Things were not entirely bleak, however. For one thing, as numerous historians, including Gauld himself, have pointed out, these outlandish belief systems often encoded the most progressive and socially liberal visions of the time, visions that would only find realization decades later when the broader culture in effect “caught up” with what the spirits had been saying for quite some time. On some issues, moreover, the culture has
yet
to catch up with the nineteenth-century séances.

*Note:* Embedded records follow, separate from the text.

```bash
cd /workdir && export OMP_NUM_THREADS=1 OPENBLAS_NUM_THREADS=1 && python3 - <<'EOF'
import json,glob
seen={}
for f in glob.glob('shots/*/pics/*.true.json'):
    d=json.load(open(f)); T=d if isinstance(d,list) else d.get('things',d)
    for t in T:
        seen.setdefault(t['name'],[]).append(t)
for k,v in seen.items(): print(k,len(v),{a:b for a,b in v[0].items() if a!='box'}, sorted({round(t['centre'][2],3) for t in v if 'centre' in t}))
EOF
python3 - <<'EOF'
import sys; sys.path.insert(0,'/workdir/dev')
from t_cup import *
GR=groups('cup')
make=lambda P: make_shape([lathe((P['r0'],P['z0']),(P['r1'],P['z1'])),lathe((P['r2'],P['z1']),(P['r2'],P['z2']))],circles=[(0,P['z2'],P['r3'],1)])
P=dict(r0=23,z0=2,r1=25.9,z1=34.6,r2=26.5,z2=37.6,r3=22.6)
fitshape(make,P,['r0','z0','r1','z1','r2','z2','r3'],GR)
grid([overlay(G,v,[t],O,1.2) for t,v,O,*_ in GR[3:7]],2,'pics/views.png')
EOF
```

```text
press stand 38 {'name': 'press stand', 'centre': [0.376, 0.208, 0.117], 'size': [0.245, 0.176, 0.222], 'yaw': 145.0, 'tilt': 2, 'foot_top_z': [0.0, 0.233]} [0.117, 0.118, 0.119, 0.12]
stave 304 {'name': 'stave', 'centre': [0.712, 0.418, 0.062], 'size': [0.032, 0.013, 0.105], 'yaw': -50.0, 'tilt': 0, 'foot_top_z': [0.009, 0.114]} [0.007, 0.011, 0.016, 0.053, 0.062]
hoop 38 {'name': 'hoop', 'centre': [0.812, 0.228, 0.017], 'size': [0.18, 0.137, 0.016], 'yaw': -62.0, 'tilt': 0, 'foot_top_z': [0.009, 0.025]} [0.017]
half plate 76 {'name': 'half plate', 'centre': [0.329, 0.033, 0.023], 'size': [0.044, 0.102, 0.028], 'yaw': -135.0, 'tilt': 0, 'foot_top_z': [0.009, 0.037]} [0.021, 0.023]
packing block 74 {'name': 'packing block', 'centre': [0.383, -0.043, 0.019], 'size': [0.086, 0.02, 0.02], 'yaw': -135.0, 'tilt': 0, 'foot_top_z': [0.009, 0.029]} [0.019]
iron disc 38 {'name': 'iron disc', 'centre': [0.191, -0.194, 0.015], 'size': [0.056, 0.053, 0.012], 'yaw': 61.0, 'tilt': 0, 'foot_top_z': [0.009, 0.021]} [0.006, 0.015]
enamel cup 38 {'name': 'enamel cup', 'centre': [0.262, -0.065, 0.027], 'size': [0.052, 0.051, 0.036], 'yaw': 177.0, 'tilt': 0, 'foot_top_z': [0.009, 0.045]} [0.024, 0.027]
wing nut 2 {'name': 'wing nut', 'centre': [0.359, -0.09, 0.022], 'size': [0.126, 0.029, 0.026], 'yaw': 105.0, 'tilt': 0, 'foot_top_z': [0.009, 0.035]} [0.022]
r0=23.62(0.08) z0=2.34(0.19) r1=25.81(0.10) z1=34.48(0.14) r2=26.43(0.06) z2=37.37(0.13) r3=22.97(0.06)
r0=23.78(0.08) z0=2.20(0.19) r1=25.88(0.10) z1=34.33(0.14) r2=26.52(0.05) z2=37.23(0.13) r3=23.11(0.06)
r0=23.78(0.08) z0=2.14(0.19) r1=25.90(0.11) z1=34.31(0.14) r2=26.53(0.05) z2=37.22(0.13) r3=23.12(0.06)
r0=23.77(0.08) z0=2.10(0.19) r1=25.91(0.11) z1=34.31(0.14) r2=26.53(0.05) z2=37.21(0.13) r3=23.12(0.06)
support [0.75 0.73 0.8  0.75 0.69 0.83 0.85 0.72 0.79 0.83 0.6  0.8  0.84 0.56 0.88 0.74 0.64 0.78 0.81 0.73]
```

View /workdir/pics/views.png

The Spiritualist movement, for example, was often especially liberal and ahead of its time when it came to gender and sexual issues. Discussions around both the mysteries of postmortem sexuality and the practice of an earthly ethic of free love were not uncommon in Spiritualist literature, and both the Spiritualist and especially the later occult communities were
filled
with heterodox sexual ideas, mystico-erotic practices, and alternative
genders
and sexualities. These included, among other things, the abandonment of dysfunctional marriages for “spiritual affinities” or soul-mates, sexual intercourse with Elementals or subtle beings, ectoplasm emerging from between the legs (read: from the vaginas) of female mediums, the theological identification of the Fall with sex (a quite common equation in the history of Western esotericism), ritual intercourse without orgasm or movement (a practice taught by Thomas Lake Harris and latter dubbed “Carezza”), a famous female religious leader known to her intimates as “Jack” (Madame Blavatsky), and an equally famous male leader who received his most potent magical revelation in a traumatic homosexual ritual encounter that he himself designed (Aleister Crowley).